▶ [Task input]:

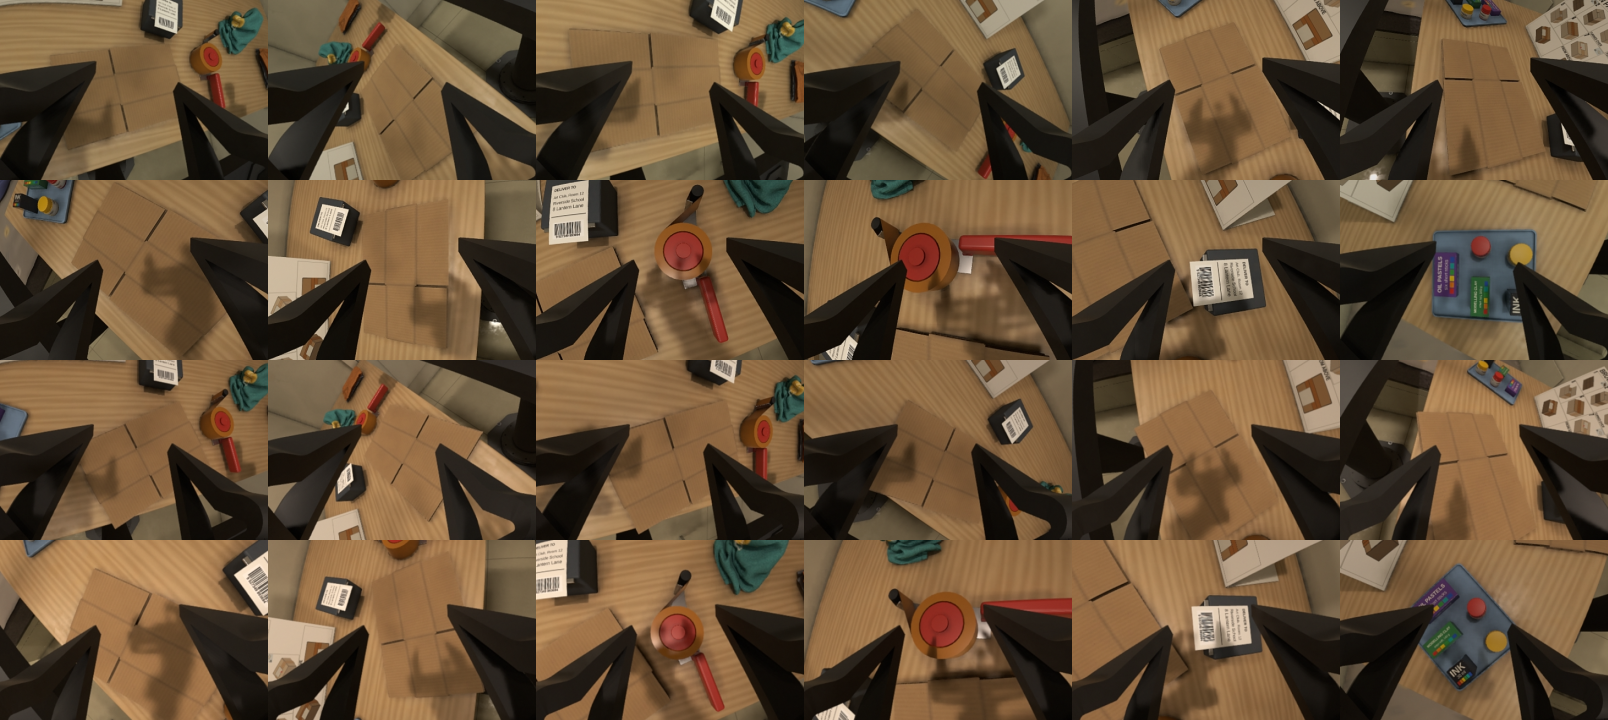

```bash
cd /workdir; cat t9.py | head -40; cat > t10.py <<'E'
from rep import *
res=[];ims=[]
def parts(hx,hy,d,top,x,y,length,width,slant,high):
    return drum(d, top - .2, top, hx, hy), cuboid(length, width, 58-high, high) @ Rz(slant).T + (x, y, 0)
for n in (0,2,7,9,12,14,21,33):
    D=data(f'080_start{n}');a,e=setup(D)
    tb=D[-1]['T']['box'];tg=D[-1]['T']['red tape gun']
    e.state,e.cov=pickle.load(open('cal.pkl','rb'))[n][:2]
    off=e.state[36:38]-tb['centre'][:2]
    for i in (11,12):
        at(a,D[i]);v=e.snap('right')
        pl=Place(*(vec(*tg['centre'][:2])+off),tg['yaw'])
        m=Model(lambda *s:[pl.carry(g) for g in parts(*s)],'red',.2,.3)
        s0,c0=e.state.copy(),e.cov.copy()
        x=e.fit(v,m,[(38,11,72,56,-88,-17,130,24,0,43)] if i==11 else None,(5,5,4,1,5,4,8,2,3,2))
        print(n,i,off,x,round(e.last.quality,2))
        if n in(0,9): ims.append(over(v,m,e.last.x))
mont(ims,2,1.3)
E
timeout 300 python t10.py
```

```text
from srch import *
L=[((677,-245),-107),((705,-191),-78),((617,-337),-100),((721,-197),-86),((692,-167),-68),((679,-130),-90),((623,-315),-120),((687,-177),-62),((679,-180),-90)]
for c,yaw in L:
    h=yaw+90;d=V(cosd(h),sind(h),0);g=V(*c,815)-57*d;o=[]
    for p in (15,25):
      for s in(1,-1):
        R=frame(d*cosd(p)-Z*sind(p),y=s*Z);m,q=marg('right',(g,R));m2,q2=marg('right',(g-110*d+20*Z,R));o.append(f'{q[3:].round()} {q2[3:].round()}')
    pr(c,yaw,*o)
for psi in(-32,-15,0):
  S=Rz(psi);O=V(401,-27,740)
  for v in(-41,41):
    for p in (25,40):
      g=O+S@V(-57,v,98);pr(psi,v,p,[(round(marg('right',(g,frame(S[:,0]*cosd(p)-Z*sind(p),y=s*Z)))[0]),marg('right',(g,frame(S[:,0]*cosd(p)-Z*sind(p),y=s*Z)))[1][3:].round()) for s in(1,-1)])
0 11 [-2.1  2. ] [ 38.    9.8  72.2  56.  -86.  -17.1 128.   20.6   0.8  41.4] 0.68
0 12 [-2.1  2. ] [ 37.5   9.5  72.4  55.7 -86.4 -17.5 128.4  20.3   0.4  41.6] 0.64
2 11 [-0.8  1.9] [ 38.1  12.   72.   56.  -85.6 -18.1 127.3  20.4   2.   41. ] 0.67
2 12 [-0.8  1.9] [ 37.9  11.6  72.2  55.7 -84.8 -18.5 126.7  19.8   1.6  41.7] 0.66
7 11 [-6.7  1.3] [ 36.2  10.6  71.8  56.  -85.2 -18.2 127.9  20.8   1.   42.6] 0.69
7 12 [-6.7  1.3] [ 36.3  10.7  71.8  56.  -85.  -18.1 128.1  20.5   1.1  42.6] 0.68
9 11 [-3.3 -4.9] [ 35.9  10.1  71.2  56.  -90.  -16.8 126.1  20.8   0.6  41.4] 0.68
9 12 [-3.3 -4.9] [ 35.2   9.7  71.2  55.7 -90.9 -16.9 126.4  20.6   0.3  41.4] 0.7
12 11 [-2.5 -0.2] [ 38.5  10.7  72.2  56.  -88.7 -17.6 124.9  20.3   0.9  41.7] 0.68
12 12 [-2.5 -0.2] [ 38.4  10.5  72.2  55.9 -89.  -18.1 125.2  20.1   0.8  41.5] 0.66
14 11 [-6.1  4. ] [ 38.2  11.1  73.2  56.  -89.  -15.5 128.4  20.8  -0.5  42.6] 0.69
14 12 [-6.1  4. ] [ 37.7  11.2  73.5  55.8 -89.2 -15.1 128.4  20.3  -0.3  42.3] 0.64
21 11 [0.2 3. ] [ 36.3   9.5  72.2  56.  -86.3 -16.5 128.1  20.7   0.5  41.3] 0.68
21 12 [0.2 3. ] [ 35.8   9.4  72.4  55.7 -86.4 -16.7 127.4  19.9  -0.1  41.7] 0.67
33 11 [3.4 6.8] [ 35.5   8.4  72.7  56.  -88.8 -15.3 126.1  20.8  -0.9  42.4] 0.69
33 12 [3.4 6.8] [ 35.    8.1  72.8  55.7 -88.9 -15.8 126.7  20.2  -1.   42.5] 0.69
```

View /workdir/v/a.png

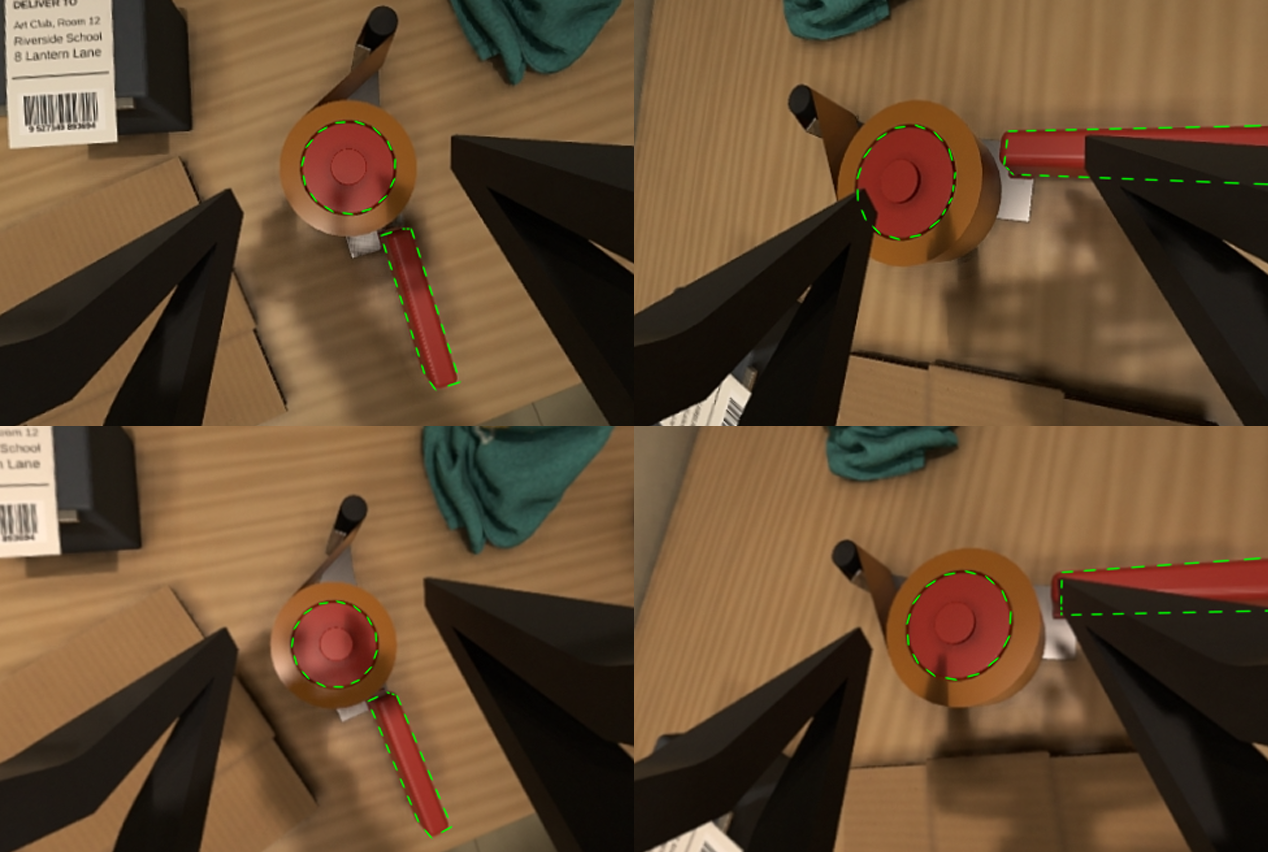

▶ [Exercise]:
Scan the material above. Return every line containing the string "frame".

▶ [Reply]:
        R=frame(d*cosd(p)-Z*sind(p),y=s*Z);m,q=marg('right',(g,R));m2,q2=marg('right',(g-110*d+20*Z,R));o.append(f'{q[3:].round()} {q2[3:].round()}')
      g=O+S@V(-57,v,98);pr(psi,v,p,[(round(marg('right',(g,frame(S[:,0]*cosd(p)-Z*sind(p),y=s*Z)))[0]),marg('right',(g,frame(S[:,0]*cosd(p)-Z*sind(p),y=s*Z)))[1][3:].round()) for s in(1,-1)])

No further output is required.